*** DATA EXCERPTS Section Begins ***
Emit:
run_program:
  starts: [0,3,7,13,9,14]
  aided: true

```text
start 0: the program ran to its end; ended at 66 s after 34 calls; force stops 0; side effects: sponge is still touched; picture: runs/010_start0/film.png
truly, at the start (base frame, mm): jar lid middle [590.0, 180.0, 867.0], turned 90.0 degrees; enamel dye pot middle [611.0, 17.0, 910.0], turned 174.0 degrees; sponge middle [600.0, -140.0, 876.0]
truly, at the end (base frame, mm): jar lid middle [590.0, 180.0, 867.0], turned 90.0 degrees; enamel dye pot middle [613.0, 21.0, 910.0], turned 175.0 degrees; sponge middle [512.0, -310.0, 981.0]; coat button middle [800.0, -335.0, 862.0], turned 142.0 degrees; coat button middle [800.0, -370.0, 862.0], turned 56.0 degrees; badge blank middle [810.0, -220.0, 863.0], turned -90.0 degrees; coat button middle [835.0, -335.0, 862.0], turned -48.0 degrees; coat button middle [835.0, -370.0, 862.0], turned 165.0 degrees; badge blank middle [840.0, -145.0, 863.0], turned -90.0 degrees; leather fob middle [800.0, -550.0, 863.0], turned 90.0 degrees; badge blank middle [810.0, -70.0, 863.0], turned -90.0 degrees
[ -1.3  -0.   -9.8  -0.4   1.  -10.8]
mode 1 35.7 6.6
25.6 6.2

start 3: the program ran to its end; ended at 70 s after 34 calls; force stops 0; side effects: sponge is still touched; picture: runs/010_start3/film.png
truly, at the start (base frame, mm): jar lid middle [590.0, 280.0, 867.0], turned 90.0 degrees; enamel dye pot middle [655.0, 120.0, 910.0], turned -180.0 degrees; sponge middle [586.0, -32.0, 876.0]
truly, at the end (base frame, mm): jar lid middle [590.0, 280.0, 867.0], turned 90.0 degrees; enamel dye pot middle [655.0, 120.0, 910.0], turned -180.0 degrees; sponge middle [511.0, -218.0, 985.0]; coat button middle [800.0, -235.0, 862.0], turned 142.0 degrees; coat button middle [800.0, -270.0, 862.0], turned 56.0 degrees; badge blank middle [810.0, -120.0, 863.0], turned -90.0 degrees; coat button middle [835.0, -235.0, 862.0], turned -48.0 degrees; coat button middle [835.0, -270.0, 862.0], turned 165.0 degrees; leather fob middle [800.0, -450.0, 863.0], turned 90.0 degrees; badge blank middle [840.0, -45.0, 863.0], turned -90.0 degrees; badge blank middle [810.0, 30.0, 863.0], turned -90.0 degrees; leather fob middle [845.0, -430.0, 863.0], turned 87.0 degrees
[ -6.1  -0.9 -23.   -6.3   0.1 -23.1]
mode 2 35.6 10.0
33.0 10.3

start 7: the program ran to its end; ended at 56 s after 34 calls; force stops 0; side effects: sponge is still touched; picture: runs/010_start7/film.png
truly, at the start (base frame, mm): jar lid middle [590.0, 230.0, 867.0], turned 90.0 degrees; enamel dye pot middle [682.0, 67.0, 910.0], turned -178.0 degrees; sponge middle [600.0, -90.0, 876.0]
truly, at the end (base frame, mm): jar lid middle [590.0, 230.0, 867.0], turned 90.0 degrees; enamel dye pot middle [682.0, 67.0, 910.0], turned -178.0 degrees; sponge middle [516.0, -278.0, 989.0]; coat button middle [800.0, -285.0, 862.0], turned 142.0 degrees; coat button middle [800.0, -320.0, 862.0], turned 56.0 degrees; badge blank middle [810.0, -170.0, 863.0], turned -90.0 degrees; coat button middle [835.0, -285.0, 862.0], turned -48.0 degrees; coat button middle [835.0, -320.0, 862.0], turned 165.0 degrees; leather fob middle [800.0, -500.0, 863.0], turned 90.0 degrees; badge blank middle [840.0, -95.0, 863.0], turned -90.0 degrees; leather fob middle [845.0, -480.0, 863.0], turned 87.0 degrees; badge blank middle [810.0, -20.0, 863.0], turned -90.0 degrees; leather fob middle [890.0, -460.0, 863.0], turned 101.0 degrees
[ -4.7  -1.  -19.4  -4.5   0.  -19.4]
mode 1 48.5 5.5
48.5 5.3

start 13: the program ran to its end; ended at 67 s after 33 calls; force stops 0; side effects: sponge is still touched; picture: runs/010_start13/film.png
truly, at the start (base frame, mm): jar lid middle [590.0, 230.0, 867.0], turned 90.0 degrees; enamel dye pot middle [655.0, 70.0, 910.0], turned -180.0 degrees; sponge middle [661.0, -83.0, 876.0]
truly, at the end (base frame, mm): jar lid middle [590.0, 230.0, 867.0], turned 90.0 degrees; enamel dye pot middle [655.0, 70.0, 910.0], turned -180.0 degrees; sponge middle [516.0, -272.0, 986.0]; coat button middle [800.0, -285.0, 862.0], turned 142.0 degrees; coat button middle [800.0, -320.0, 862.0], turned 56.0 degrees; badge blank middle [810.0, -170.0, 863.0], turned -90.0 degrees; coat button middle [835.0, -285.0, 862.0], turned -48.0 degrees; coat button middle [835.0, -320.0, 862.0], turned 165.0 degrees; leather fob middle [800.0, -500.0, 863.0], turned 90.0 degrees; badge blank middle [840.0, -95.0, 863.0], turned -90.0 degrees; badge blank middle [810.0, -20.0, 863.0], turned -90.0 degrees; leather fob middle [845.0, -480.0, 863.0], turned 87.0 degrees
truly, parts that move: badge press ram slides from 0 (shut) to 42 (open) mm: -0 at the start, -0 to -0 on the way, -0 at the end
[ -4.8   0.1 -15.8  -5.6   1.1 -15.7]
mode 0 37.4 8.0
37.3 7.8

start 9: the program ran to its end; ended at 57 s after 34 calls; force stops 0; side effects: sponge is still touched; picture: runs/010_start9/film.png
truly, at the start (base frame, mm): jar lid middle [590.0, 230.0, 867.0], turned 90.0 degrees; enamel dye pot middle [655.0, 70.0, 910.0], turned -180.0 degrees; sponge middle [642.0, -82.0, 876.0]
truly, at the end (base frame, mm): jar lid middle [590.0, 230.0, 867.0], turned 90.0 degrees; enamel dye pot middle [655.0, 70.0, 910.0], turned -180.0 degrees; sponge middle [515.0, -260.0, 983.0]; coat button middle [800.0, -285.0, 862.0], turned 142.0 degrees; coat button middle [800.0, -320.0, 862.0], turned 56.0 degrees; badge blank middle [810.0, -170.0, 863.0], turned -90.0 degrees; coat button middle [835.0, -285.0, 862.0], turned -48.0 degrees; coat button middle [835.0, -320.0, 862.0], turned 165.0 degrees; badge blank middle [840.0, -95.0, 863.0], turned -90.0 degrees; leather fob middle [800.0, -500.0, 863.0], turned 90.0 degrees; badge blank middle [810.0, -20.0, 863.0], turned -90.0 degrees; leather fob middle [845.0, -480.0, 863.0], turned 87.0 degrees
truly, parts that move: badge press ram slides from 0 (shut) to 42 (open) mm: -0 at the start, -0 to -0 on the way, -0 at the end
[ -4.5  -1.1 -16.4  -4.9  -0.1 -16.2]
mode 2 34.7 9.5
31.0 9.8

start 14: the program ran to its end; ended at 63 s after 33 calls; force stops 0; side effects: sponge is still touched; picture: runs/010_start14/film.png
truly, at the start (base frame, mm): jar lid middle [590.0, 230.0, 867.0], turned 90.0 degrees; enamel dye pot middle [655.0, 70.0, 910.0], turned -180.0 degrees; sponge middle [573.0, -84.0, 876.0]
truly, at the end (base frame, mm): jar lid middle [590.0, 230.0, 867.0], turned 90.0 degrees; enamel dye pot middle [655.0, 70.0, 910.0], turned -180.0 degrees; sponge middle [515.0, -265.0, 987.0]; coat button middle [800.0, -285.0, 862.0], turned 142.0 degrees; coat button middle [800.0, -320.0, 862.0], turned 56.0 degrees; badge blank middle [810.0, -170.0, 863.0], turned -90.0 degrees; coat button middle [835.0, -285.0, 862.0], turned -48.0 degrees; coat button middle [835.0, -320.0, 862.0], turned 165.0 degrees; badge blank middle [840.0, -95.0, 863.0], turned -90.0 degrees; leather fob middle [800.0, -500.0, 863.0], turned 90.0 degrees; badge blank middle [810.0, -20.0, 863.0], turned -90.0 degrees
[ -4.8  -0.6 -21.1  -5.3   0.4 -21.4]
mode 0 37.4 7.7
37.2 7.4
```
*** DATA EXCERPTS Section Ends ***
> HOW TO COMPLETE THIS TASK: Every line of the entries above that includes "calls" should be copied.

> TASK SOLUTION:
start 0: the program ran to its end; ended at 66 s after 34 calls; force stops 0; side effects: sponge is still touched; picture: runs/010_start0/film.png
start 3: the program ran to its end; ended at 70 s after 34 calls; force stops 0; side effects: sponge is still touched; picture: runs/010_start3/film.png
start 7: the program ran to its end; ended at 56 s after 34 calls; force stops 0; side effects: sponge is still touched; picture: runs/010_start7/film.png
start 13: the program ran to its end; ended at 67 s after 33 calls; force stops 0; side effects: sponge is still touched; picture: runs/010_start13/film.png
start 9: the program ran to its end; ended at 57 s after 34 calls; force stops 0; side effects: sponge is still touched; picture: runs/010_start9/film.png
start 14: the program ran to its end; ended at 63 s after 33 calls; force stops 0; side effects: sponge is still touched; picture: runs/010_start14/film.png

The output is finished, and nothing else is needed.